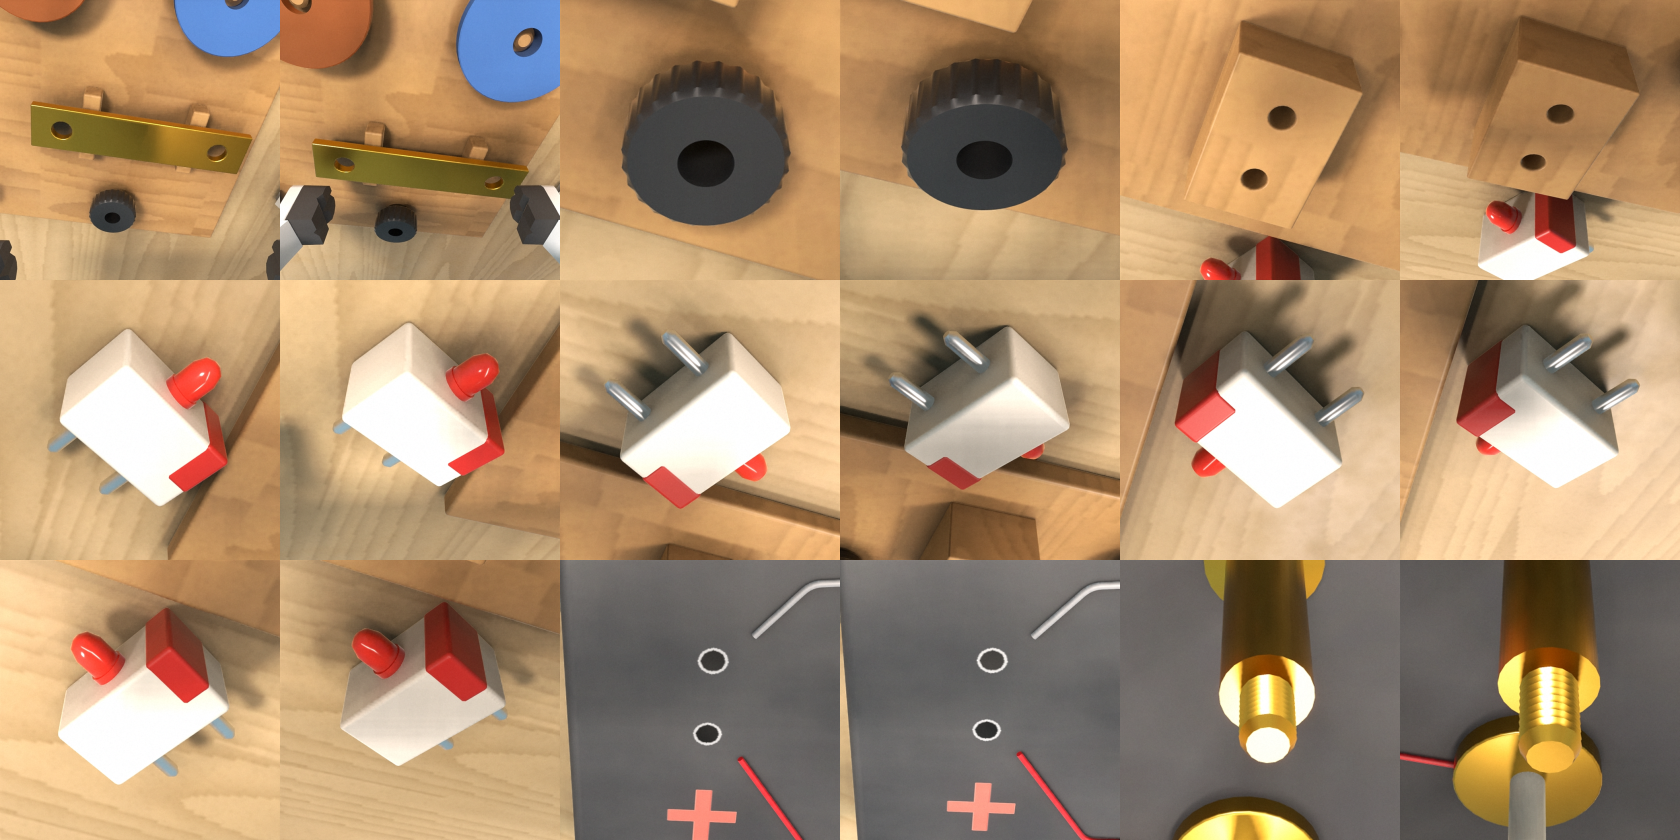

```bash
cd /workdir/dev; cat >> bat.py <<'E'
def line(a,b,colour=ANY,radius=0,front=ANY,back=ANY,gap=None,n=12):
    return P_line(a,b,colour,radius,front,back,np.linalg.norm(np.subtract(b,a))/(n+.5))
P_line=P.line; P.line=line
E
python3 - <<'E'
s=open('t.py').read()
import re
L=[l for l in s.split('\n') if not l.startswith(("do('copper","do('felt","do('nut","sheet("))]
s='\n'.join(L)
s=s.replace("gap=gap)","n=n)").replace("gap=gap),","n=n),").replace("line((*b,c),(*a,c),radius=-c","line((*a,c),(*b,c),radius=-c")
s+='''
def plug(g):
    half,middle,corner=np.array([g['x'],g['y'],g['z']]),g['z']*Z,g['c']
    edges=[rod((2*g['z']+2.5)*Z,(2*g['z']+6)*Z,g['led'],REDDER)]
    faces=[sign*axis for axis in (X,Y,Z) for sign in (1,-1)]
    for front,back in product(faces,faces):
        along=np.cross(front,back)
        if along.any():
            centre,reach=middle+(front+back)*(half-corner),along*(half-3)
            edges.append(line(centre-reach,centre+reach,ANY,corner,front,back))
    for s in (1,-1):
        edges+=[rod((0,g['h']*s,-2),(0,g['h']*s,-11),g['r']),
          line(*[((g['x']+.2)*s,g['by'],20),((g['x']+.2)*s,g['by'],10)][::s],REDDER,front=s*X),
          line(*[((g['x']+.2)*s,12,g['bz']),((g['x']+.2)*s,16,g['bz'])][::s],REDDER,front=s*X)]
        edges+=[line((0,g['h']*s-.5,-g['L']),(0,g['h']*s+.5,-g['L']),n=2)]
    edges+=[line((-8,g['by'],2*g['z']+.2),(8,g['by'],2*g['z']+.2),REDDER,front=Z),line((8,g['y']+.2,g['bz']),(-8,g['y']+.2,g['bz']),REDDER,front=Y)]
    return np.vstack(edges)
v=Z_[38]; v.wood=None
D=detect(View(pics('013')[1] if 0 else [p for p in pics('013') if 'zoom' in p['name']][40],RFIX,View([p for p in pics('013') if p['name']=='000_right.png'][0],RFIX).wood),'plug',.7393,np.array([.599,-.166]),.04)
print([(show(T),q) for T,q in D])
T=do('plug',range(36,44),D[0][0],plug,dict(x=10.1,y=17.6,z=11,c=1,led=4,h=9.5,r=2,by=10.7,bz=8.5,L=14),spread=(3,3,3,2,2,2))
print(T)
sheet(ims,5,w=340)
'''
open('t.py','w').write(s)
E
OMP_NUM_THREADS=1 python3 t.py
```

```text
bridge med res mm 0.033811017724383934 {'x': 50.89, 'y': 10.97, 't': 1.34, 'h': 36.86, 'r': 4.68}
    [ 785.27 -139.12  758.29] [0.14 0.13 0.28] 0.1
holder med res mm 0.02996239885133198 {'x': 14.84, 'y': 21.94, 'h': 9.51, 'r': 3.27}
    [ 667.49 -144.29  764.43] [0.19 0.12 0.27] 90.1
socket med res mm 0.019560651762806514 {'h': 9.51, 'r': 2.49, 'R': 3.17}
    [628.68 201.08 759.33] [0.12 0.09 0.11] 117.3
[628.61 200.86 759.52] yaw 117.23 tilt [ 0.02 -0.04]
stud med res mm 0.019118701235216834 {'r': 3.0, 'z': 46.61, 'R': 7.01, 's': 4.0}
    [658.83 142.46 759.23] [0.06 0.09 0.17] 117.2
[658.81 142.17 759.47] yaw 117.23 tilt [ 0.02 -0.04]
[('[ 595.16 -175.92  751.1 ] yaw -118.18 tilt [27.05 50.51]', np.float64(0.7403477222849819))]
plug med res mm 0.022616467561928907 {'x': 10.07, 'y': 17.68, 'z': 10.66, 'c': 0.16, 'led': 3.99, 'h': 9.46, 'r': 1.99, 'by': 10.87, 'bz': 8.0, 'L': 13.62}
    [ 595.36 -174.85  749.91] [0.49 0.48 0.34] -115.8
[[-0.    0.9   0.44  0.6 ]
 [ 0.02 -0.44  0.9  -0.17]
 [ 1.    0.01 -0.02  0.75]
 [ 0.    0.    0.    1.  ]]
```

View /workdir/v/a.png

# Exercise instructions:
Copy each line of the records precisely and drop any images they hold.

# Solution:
```bash
cd /workdir/dev; cat >> bat.py <<'E'
def line(a,b,colour=ANY,radius=0,front=ANY,back=ANY,gap=None,n=12):
    return P_line(a,b,colour,radius,front,back,np.linalg.norm(np.subtract(b,a))/(n+.5))
P_line=P.line; P.line=line
E
python3 - <<'E'
s=open('t.py').read()
import re
L=[l for l in s.split('\n') if not l.startswith(("do('copper","do('felt","do('nut","sheet("))]
s='\n'.join(L)
s=s.replace("gap=gap)","n=n)").replace("gap=gap),","n=n),").replace("line((*b,c),(*a,c),radius=-c","line((*a,c),(*b,c),radius=-c")
s+='''
def plug(g):
    half,middle,corner=np.array([g['x'],g['y'],g['z']]),g['z']*Z,g['c']
    edges=[rod((2*g['z']+2.5)*Z,(2*g['z']+6)*Z,g['led'],REDDER)]
    faces=[sign*axis for axis in (X,Y,Z) for sign in (1,-1)]
    for front,back in product(faces,faces):
        along=np.cross(front,back)
        if along.any():
            centre,reach=middle+(front+back)*(half-corner),along*(half-3)
            edges.append(line(centre-reach,centre+reach,ANY,corner,front,back))
    for s in (1,-1):
        edges+=[rod((0,g['h']*s,-2),(0,g['h']*s,-11),g['r']),
          line(*[((g['x']+.2)*s,g['by'],20),((g['x']+.2)*s,g['by'],10)][::s],REDDER,front=s*X),
          line(*[((g['x']+.2)*s,12,g['bz']),((g['x']+.2)*s,16,g['bz'])][::s],REDDER,front=s*X)]
        edges+=[line((0,g['h']*s-.5,-g['L']),(0,g['h']*s+.5,-g['L']),n=2)]
    edges+=[line((-8,g['by'],2*g['z']+.2),(8,g['by'],2*g['z']+.2),REDDER,front=Z),line((8,g['y']+.2,g['bz']),(-8,g['y']+.2,g['bz']),REDDER,front=Y)]
    return np.vstack(edges)
v=Z_[38]; v.wood=None
D=detect(View(pics('013')[1] if 0 else [p for p in pics('013') if 'zoom' in p['name']][40],RFIX,View([p for p in pics('013') if p['name']=='000_right.png'][0],RFIX).wood),'plug',.7393,np.array([.599,-.166]),.04)
print([(show(T),q) for T,q in D])
T=do('plug',range(36,44),D[0][0],plug,dict(x=10.1,y=17.6,z=11,c=1,led=4,h=9.5,r=2,by=10.7,bz=8.5,L=14),spread=(3,3,3,2,2,2))
print(T)
sheet(ims,5,w=340)
'''
open('t.py','w').write(s)
E
OMP_NUM_THREADS=1 python3 t.py
```

```text
bridge med res mm 0.033811017724383934 {'x': 50.89, 'y': 10.97, 't': 1.34, 'h': 36.86, 'r': 4.68}
    [ 785.27 -139.12  758.29] [0.14 0.13 0.28] 0.1
holder med res mm 0.02996239885133198 {'x': 14.84, 'y': 21.94, 'h': 9.51, 'r': 3.27}
    [ 667.49 -144.29  764.43] [0.19 0.12 0.27] 90.1
socket med res mm 0.019560651762806514 {'h': 9.51, 'r': 2.49, 'R': 3.17}
    [628.68 201.08 759.33] [0.12 0.09 0.11] 117.3
[628.61 200.86 759.52] yaw 117.23 tilt [ 0.02 -0.04]
stud med res mm 0.019118701235216834 {'r': 3.0, 'z': 46.61, 'R': 7.01, 's': 4.0}
    [658.83 142.46 759.23] [0.06 0.09 0.17] 117.2
[658.81 142.17 759.47] yaw 117.23 tilt [ 0.02 -0.04]
[('[ 595.16 -175.92  751.1 ] yaw -118.18 tilt [27.05 50.51]', np.float64(0.7403477222849819))]
plug med res mm 0.022616467561928907 {'x': 10.07, 'y': 17.68, 'z': 10.66, 'c': 0.16, 'led': 3.99, 'h': 9.46, 'r': 1.99, 'by': 10.87, 'bz': 8.0, 'L': 13.62}
    [ 595.36 -174.85  749.91] [0.49 0.48 0.34] -115.8
[[-0.    0.9   0.44  0.6 ]
 [ 0.02 -0.44  0.9  -0.17]
 [ 1.    0.01 -0.02  0.75]
 [ 0.    0.    0.    1.  ]]
```

View /workdir/v/a.png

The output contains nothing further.